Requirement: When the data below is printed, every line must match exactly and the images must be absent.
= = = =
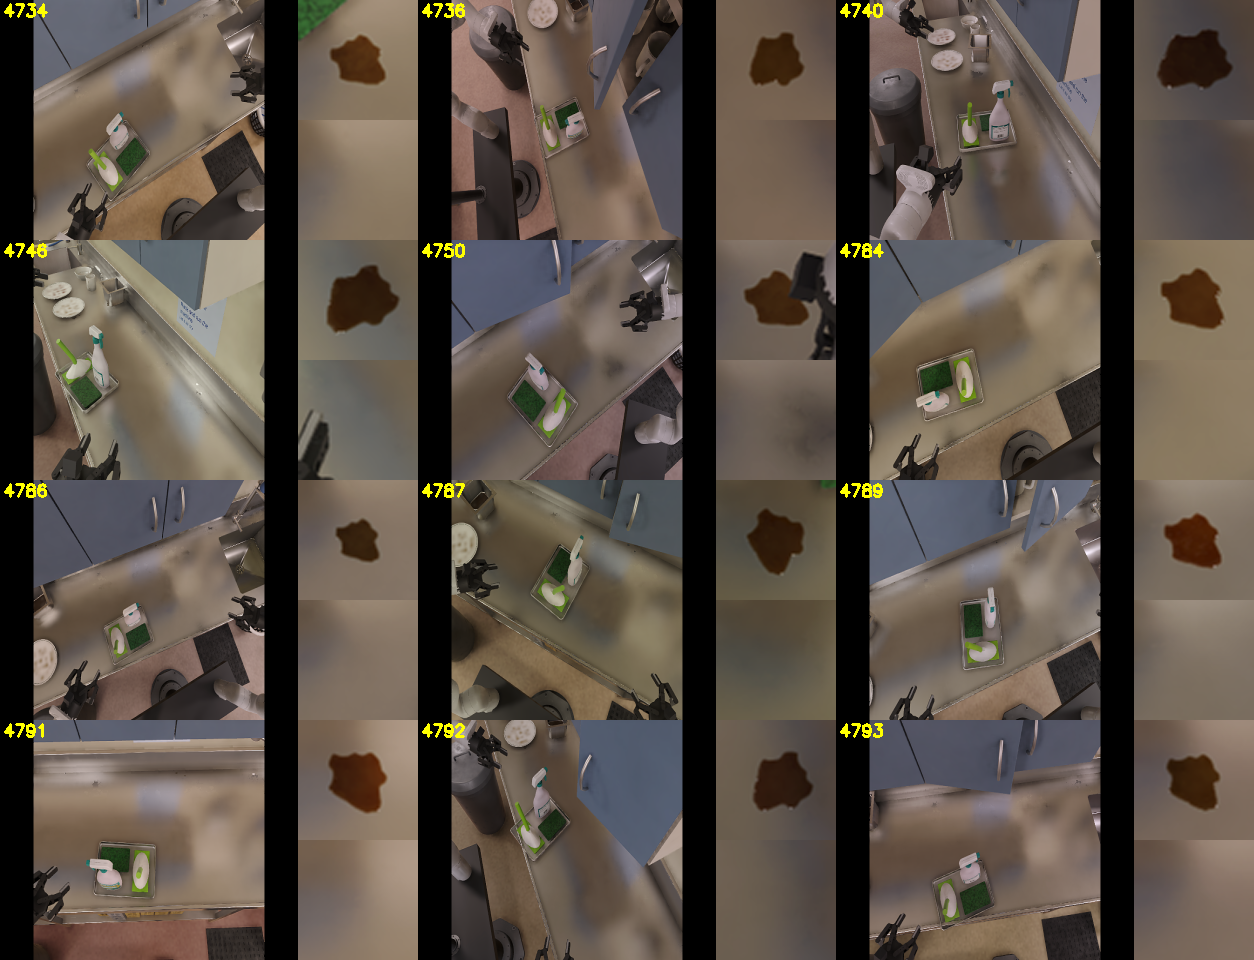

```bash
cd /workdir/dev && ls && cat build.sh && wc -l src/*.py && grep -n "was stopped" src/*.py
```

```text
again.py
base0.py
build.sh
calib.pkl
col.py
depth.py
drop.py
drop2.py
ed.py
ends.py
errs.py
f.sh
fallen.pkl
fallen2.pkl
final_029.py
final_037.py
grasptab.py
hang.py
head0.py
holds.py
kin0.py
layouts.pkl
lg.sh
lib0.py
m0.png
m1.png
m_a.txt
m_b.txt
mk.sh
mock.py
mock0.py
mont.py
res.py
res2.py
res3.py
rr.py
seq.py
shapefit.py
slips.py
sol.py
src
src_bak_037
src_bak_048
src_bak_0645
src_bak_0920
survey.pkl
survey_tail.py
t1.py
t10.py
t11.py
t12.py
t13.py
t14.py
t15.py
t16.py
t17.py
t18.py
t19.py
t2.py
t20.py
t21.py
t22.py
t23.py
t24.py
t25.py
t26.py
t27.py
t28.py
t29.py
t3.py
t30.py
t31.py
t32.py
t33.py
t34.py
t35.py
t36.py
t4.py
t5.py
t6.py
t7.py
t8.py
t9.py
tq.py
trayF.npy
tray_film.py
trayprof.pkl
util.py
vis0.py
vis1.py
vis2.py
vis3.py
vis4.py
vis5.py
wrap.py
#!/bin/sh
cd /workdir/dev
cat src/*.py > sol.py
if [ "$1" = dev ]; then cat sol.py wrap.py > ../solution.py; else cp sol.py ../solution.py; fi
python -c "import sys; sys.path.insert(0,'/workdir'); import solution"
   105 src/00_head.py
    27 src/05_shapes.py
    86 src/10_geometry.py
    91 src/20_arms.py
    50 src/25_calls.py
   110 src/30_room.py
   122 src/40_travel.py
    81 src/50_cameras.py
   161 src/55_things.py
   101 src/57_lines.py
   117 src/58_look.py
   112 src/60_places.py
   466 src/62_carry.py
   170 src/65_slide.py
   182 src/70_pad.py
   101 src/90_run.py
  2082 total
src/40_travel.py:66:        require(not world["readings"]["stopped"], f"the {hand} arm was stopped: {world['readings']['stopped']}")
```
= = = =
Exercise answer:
```bash
cd /workdir/dev && ls && cat build.sh && wc -l src/*.py && grep -n "was stopped" src/*.py
```

```text
again.py
base0.py
build.sh
calib.pkl
col.py
depth.py
drop.py
drop2.py
ed.py
ends.py
errs.py
f.sh
fallen.pkl
fallen2.pkl
final_029.py
final_037.py
grasptab.py
hang.py
head0.py
holds.py
kin0.py
layouts.pkl
lg.sh
lib0.py
m0.png
m1.png
m_a.txt
m_b.txt
mk.sh
mock.py
mock0.py
mont.py
res.py
res2.py
res3.py
rr.py
seq.py
shapefit.py
slips.py
sol.py
src
src_bak_037
src_bak_048
src_bak_0645
src_bak_0920
survey.pkl
survey_tail.py
t1.py
t10.py
t11.py
t12.py
t13.py
t14.py
t15.py
t16.py
t17.py
t18.py
t19.py
t2.py
t20.py
t21.py
t22.py
t23.py
t24.py
t25.py
t26.py
t27.py
t28.py
t29.py
t3.py
t30.py
t31.py
t32.py
t33.py
t34.py
t35.py
t36.py
t4.py
t5.py
t6.py
t7.py
t8.py
t9.py
tq.py
trayF.npy
tray_film.py
trayprof.pkl
util.py
vis0.py
vis1.py
vis2.py
vis3.py
vis4.py
vis5.py
wrap.py
#!/bin/sh
cd /workdir/dev
cat src/*.py > sol.py
if [ "$1" = dev ]; then cat sol.py wrap.py > ../solution.py; else cp sol.py ../solution.py; fi
python -c "import sys; sys.path.insert(0,'/workdir'); import solution"
   105 src/00_head.py
    27 src/05_shapes.py
    86 src/10_geometry.py
    91 src/20_arms.py
    50 src/25_calls.py
   110 src/30_room.py
   122 src/40_travel.py
    81 src/50_cameras.py
   161 src/55_things.py
   101 src/57_lines.py
   117 src/58_look.py
   112 src/60_places.py
   466 src/62_carry.py
   170 src/65_slide.py
   182 src/70_pad.py
   101 src/90_run.py
  2082 total
src/40_travel.py:66:        require(not world["readings"]["stopped"], f"the {hand} arm was stopped: {world['readings']['stopped']}")
```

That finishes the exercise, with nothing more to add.